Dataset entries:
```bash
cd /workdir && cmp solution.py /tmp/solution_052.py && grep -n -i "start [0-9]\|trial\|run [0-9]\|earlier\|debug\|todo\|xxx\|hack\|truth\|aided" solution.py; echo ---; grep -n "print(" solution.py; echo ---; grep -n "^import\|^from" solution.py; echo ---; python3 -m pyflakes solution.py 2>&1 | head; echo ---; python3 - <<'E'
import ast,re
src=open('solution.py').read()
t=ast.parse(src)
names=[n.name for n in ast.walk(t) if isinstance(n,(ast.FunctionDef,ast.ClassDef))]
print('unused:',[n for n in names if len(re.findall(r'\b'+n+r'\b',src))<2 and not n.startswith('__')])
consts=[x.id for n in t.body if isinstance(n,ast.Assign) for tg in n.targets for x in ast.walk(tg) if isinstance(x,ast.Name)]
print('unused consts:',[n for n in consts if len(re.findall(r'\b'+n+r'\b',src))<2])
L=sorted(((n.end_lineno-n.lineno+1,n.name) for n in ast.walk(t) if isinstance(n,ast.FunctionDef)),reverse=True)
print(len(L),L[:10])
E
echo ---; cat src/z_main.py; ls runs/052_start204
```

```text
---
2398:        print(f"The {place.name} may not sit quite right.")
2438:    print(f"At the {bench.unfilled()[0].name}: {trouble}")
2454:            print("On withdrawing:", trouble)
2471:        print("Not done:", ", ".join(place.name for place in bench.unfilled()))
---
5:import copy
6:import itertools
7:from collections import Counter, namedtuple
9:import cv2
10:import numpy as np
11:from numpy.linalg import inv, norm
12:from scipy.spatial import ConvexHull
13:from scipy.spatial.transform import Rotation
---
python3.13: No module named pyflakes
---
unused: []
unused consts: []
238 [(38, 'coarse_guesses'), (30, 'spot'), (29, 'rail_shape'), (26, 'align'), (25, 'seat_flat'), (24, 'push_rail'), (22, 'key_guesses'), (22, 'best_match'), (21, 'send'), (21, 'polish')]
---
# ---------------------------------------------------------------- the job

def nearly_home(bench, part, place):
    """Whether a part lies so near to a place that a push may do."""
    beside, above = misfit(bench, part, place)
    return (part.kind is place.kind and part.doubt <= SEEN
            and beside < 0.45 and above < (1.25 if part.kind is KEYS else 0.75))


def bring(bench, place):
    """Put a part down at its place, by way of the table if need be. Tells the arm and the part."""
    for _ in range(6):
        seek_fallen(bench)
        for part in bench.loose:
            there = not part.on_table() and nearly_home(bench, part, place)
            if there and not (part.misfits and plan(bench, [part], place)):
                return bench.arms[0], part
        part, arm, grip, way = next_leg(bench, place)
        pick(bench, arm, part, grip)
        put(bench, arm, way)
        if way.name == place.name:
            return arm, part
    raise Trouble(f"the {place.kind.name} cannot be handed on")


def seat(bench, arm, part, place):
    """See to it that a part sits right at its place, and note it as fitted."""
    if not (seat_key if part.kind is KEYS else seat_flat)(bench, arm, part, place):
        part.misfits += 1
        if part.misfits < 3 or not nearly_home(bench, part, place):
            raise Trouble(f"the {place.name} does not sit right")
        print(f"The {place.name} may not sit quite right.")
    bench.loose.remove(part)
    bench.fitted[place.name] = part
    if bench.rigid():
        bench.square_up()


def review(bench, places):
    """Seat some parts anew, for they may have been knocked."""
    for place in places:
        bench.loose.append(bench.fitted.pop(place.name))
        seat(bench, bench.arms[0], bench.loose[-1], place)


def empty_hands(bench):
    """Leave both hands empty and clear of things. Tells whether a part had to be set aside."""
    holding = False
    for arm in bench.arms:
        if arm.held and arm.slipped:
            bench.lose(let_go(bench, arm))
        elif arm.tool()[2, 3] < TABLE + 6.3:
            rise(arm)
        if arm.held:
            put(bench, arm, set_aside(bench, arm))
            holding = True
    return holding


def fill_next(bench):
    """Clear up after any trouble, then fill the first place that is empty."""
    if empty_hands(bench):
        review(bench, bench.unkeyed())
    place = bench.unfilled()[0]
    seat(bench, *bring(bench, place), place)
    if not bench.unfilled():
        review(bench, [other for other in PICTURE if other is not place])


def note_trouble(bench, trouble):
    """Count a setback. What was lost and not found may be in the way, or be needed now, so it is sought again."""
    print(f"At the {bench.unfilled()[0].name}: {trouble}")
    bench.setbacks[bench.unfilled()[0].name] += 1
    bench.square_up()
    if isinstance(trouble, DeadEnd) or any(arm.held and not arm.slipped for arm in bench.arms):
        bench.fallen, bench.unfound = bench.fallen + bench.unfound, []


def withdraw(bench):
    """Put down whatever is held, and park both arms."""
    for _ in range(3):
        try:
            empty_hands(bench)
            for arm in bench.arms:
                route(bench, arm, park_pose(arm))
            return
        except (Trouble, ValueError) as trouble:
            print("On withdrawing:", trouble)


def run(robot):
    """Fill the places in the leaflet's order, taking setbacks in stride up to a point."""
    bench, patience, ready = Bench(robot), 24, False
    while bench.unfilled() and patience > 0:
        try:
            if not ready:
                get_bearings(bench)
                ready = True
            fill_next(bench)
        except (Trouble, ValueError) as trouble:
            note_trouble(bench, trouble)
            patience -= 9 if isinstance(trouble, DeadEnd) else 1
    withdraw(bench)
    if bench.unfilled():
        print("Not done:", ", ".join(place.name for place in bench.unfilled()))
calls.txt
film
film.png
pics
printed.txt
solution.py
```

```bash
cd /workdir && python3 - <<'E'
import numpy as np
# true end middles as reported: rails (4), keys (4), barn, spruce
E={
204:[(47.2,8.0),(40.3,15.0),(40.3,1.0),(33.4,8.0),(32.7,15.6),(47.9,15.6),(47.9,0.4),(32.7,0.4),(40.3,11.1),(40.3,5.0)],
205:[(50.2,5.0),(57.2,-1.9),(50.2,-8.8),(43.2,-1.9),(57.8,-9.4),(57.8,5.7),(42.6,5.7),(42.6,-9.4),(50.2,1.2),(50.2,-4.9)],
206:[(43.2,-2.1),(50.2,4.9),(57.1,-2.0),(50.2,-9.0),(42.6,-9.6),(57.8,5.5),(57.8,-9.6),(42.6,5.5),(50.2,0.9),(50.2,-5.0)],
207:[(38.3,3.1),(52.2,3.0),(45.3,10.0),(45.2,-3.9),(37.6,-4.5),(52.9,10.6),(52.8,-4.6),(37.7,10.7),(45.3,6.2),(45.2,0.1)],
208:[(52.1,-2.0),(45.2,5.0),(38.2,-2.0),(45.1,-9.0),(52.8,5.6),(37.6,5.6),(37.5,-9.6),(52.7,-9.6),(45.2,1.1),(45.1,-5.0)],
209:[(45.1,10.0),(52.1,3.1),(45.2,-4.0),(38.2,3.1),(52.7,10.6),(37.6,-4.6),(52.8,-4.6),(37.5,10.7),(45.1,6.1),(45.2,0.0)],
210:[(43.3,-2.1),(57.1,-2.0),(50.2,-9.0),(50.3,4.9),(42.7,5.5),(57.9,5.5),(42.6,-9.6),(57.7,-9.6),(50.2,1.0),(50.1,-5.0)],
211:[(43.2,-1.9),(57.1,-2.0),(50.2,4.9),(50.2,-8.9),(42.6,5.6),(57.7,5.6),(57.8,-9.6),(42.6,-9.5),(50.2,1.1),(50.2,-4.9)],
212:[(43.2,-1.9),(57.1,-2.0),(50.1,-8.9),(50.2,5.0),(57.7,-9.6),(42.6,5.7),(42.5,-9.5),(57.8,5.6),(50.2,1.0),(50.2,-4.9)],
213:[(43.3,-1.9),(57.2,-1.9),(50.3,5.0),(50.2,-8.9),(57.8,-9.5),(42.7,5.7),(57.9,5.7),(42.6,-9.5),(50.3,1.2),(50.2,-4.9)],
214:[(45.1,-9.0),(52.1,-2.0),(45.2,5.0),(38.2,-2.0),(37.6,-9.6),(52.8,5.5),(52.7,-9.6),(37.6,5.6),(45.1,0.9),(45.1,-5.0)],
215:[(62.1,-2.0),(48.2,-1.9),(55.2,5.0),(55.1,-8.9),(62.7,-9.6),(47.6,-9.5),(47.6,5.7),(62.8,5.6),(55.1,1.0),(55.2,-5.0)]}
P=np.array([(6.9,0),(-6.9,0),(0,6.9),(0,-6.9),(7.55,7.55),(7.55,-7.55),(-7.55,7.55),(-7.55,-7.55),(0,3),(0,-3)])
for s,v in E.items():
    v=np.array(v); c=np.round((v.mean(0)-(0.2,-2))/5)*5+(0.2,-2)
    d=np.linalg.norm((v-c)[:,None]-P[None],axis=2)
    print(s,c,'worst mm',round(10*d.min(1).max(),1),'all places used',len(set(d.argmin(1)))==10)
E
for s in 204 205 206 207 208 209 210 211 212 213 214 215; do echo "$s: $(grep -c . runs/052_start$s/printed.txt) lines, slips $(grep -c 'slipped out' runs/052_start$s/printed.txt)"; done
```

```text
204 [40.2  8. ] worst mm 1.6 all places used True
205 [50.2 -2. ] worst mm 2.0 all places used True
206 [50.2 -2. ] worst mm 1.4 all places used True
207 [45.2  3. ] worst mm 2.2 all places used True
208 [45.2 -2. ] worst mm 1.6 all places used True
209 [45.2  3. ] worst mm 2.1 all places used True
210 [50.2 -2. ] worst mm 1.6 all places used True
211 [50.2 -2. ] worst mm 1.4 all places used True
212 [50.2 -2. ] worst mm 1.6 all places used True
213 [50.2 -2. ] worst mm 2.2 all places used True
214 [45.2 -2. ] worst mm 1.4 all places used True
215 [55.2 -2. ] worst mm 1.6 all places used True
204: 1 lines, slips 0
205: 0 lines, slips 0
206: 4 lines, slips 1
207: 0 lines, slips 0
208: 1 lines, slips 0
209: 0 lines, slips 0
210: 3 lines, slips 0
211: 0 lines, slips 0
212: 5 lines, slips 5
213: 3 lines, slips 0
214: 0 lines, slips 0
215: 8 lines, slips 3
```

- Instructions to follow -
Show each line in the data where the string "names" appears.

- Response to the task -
names=[n.name for n in ast.walk(t) if isinstance(n,(ast.FunctionDef,ast.ClassDef))]
print('unused:',[n for n in names if len(re.findall(r'\b'+n+r'\b',src))<2 and not n.startswith('__')])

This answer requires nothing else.